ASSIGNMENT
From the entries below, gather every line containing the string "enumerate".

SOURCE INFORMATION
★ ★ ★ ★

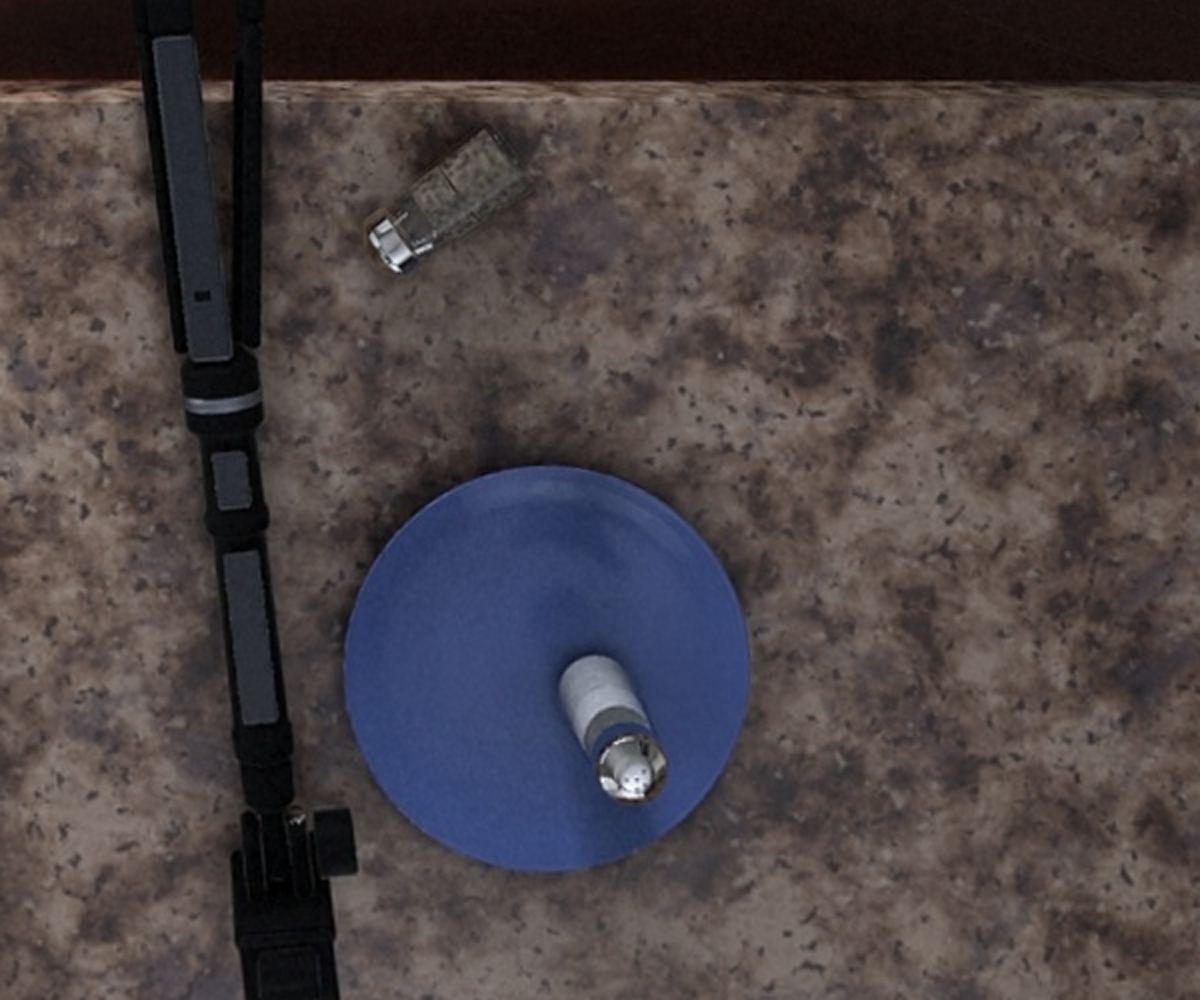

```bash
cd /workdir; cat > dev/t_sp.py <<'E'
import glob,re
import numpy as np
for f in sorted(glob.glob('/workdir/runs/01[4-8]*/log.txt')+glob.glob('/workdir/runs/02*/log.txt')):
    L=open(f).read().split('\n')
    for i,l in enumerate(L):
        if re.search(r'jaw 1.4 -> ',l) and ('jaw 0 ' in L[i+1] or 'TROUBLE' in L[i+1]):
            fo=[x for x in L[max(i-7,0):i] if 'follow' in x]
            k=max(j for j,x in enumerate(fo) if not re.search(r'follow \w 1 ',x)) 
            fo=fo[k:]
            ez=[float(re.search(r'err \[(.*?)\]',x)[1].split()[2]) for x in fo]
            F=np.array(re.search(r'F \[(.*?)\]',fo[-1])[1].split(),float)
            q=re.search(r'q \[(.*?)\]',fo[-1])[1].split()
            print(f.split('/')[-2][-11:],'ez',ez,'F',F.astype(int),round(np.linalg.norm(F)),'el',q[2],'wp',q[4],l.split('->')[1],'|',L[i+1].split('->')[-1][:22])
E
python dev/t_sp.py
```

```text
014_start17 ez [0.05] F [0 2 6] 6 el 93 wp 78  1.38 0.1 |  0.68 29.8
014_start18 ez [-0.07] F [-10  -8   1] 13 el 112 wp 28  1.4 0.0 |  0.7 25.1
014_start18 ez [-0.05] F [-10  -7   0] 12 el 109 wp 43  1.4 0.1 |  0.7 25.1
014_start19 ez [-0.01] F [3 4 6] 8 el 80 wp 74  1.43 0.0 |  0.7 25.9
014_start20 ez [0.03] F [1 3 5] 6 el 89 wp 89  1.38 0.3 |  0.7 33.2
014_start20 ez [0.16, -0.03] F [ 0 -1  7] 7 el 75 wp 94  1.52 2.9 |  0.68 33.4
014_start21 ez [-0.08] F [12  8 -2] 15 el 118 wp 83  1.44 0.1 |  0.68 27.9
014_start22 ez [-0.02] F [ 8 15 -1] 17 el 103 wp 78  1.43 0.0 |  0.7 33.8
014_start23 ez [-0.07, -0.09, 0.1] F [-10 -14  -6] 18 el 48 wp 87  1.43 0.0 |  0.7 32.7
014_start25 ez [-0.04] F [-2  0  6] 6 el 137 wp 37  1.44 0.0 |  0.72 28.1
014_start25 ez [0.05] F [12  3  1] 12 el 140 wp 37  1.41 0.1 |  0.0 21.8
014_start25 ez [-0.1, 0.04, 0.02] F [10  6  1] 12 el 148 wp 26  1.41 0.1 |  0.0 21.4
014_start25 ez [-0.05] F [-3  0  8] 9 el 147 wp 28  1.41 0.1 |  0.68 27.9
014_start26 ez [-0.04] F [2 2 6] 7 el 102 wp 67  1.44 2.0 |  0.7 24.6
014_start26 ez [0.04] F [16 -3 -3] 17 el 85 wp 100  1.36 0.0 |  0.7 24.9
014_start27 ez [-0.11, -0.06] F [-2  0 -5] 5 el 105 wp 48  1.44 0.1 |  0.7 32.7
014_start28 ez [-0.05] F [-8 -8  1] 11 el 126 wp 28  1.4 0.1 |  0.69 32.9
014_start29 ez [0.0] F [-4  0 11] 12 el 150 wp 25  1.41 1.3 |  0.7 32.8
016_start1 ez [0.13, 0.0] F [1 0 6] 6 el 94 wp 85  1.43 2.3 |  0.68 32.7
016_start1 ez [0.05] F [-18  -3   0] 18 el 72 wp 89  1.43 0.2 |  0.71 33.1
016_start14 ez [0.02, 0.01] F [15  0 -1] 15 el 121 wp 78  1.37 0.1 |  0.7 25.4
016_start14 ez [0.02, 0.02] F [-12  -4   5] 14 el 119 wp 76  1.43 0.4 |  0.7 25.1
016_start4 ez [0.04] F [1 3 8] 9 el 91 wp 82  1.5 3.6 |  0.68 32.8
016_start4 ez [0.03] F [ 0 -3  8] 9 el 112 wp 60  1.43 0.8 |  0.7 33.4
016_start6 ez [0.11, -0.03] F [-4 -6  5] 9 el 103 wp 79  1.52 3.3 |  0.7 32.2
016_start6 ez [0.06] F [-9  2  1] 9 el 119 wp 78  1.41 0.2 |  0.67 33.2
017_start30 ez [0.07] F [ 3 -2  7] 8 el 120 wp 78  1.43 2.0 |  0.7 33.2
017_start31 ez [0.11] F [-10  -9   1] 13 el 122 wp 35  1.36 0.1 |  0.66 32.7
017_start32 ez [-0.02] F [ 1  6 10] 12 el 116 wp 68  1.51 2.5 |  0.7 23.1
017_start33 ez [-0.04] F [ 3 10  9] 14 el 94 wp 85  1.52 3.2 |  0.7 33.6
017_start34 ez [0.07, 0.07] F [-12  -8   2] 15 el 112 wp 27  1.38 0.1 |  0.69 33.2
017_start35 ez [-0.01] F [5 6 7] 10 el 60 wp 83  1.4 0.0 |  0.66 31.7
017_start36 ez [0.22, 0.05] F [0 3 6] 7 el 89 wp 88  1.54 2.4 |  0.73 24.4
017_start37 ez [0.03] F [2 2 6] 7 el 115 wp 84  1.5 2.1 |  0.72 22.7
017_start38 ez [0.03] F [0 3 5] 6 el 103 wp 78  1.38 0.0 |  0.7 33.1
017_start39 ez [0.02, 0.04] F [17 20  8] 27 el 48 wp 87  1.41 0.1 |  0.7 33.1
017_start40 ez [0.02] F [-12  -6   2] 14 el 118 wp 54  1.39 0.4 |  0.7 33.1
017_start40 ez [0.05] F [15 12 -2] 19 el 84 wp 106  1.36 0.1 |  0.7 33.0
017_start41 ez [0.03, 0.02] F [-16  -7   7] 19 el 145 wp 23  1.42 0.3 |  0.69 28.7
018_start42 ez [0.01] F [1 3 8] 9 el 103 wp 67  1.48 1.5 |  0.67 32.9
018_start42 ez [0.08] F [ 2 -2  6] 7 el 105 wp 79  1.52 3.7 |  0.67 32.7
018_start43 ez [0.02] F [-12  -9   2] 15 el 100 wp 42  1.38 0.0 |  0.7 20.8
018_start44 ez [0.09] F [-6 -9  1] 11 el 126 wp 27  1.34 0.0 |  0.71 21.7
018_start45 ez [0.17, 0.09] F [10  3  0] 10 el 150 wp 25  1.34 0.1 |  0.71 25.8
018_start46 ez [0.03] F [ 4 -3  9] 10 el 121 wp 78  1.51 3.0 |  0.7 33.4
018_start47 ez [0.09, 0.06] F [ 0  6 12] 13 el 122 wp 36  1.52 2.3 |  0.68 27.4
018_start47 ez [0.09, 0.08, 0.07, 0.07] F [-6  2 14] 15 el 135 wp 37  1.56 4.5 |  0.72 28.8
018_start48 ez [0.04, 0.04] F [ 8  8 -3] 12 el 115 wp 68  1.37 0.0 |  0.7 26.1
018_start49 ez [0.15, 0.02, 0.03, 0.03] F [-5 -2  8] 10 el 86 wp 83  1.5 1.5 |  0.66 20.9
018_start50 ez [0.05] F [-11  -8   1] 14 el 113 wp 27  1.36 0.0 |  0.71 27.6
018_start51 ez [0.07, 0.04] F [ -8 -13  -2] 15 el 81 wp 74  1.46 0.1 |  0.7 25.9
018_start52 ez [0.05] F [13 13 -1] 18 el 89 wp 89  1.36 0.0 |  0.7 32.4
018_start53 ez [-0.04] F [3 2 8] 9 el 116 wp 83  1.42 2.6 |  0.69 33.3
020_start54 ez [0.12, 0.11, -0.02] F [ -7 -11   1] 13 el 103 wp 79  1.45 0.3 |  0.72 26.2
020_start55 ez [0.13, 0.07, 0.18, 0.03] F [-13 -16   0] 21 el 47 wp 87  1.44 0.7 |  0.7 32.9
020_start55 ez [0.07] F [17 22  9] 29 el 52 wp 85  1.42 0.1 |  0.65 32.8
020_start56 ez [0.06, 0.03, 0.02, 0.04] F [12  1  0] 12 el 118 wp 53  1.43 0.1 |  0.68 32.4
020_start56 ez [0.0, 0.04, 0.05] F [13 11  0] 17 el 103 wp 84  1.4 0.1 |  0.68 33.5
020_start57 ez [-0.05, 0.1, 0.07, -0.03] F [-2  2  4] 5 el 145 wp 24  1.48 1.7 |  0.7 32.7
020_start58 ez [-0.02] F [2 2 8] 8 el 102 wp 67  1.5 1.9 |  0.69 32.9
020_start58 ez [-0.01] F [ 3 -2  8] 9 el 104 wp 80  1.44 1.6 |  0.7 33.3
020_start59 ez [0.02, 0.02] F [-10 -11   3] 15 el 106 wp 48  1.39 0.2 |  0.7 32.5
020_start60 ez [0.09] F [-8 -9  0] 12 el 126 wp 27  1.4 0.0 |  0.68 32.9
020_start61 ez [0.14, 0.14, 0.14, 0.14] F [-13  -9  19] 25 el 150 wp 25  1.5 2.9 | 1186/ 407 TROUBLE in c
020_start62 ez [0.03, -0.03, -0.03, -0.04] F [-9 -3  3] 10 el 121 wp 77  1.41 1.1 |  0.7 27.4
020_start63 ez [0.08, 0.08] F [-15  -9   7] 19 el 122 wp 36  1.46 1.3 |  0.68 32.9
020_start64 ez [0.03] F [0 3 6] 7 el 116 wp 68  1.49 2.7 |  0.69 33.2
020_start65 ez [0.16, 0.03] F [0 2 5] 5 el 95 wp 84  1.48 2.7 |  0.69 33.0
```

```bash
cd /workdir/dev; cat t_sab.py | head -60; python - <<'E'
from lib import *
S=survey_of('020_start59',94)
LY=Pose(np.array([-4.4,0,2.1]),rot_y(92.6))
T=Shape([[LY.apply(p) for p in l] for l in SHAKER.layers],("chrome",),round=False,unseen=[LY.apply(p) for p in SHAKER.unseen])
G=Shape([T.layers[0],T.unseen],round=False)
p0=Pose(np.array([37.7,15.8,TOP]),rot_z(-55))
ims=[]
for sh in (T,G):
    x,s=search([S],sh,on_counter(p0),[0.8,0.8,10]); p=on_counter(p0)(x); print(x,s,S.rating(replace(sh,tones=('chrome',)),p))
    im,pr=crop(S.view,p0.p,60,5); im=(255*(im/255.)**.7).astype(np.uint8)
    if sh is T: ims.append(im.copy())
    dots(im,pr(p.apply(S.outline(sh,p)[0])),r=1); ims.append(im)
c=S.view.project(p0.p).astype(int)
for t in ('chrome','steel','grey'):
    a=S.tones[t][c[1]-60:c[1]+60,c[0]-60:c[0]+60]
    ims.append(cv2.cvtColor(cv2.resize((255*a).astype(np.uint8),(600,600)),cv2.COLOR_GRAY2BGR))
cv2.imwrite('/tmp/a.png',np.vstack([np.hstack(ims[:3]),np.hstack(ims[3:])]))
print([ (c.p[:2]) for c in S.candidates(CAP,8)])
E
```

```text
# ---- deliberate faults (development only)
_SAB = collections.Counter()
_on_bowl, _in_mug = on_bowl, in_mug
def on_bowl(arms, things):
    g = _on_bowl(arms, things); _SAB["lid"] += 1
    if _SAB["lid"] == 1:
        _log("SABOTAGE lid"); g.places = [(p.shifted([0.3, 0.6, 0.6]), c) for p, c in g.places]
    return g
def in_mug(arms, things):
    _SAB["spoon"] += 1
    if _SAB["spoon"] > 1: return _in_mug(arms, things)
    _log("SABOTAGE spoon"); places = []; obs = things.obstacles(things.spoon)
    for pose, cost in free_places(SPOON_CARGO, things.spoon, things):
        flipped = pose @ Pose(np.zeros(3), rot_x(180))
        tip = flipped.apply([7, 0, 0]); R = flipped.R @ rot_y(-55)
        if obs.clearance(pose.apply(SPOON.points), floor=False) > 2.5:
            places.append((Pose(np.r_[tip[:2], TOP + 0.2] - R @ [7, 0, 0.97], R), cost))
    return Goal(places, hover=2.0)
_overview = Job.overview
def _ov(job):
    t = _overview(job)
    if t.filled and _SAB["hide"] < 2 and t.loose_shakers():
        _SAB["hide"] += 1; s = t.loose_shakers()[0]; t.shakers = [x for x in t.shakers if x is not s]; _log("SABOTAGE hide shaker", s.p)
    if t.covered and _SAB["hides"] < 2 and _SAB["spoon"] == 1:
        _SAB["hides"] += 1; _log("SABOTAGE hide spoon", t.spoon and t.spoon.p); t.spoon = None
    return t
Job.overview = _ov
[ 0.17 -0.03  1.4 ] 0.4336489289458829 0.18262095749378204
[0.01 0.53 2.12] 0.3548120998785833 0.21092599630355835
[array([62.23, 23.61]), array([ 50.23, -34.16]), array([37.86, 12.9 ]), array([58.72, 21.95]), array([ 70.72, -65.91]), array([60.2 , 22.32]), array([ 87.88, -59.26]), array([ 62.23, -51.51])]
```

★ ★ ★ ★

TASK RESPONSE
    for i,l in enumerate(L):
            k=max(j for j,x in enumerate(fo) if not re.search(r'follow \w 1 ',x)) 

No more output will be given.